Steroids in baseball: zero-tolerance policy needed
Regarding your Dec. 8 editorial "Drugs In Sports: No Outrage?": In an age where there's a medication for everything from your sex life to the attention span of your children, it is not surprising that there is little public outcry following Jason Giambi's admission of steroid use. We enhance our performance with drugs all the time.
Pete Rose was banned from baseball for gambling on his sport because it was viewed as harming the integrity of the game. Ken Caminiti, the 1996 National League MVP, died at age 41 after admitting he won the award while on steroids. If baseball is serious about the integrity of the game and is as concerned about the use of performance-enhancing drugs as it is about placing bets, it needs a zero-tolerance policy.
Is the reason for baseball's slow response financial? Home runs sell tickets and fill seats, and baseball's single season home-run mark was suddenly broken twice in four years, while the the 60-homers plateau was exceeded six times.
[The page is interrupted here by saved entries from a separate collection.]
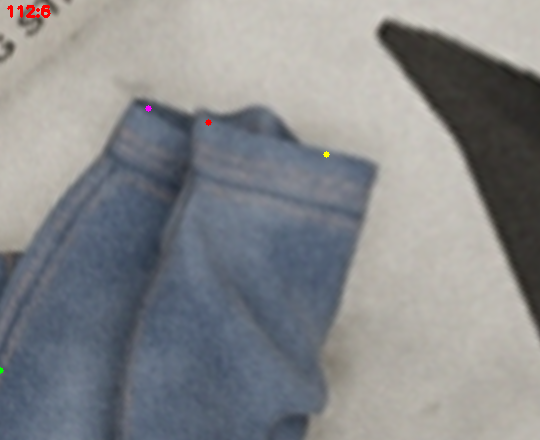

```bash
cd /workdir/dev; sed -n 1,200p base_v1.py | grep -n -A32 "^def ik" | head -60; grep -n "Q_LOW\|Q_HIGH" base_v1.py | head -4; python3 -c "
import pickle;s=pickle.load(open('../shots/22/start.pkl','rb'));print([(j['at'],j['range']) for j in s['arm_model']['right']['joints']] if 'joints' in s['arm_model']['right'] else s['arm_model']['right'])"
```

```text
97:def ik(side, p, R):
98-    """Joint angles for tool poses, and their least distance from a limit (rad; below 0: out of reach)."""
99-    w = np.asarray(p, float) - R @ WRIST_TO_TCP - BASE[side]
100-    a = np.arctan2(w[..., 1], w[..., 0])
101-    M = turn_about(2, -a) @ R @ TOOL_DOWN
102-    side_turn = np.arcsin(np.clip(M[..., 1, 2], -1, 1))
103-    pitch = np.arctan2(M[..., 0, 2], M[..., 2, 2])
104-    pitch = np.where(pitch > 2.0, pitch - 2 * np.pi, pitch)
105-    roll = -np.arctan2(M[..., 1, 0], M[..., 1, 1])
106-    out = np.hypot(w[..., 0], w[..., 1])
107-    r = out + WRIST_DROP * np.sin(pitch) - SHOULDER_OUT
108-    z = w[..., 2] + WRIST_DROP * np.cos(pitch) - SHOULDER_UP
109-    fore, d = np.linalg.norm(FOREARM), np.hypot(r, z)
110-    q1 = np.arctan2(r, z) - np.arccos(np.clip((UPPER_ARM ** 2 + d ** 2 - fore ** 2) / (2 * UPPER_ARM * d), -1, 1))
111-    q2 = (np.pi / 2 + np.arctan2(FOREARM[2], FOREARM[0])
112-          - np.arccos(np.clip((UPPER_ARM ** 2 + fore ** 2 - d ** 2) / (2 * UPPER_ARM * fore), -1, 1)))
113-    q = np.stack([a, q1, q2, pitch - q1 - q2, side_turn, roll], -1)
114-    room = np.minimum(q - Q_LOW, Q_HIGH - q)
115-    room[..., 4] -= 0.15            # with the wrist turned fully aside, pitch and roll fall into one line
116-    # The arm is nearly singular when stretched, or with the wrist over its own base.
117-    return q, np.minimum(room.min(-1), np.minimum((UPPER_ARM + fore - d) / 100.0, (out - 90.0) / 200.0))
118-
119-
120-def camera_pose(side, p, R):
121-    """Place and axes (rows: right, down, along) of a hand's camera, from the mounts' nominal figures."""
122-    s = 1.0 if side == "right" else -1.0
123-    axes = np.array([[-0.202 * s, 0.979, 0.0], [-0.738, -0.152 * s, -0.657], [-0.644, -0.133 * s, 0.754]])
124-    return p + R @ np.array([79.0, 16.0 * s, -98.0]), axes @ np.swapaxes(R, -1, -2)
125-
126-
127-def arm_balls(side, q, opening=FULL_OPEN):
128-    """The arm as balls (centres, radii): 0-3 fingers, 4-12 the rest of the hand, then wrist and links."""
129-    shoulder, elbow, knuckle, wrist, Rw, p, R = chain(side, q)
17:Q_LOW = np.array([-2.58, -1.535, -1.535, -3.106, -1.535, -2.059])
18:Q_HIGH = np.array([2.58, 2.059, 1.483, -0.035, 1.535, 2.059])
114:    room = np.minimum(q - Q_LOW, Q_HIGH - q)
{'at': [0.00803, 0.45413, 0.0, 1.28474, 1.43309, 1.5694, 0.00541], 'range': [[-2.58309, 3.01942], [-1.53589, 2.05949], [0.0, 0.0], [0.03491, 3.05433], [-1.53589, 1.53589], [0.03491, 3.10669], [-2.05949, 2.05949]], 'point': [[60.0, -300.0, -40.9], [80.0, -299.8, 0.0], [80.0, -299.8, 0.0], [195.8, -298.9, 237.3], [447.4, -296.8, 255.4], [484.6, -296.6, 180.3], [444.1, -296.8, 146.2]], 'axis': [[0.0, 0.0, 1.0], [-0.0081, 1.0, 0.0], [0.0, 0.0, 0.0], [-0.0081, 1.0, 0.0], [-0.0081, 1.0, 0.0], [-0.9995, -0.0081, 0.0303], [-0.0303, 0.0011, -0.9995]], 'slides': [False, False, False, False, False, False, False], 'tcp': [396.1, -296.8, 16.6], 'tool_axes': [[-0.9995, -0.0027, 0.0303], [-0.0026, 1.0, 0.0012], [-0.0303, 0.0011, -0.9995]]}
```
Which is a worse example for our kids - gambling on baseball or cheating in baseball and gambling with your life?
Daniel John Sobieski
Regarding Carolyn Armistead's Dec. 10 Opinion piece, "The truth about those Christmas letters": I've always understood Christmas letters to be the opportunity to tell everyone about the craziest stuff that has happened during the year. Like dad buying three blowguns and a crossbow at a flea market and then having an impromptu skirmish in the living room. Or the night on vacation when one brother had to make like Indiana Jones and scale the walls of the condo to get up to our balcony because he didn't know which door was ours but he recognized our towels hanging on the railings.
As for the bragging, I think it would be tolerated much more if the letters described the efforts that went into obtaining whatever it is that is being bragged about. As a hypothetical example: "Mary had her first book published just last month, and it is a good thing too, because we got pretty tired of shuttling her to and from the library so that she could research this or that, plus no one else got to check their e-mail for three whole months because she was always on the computer!"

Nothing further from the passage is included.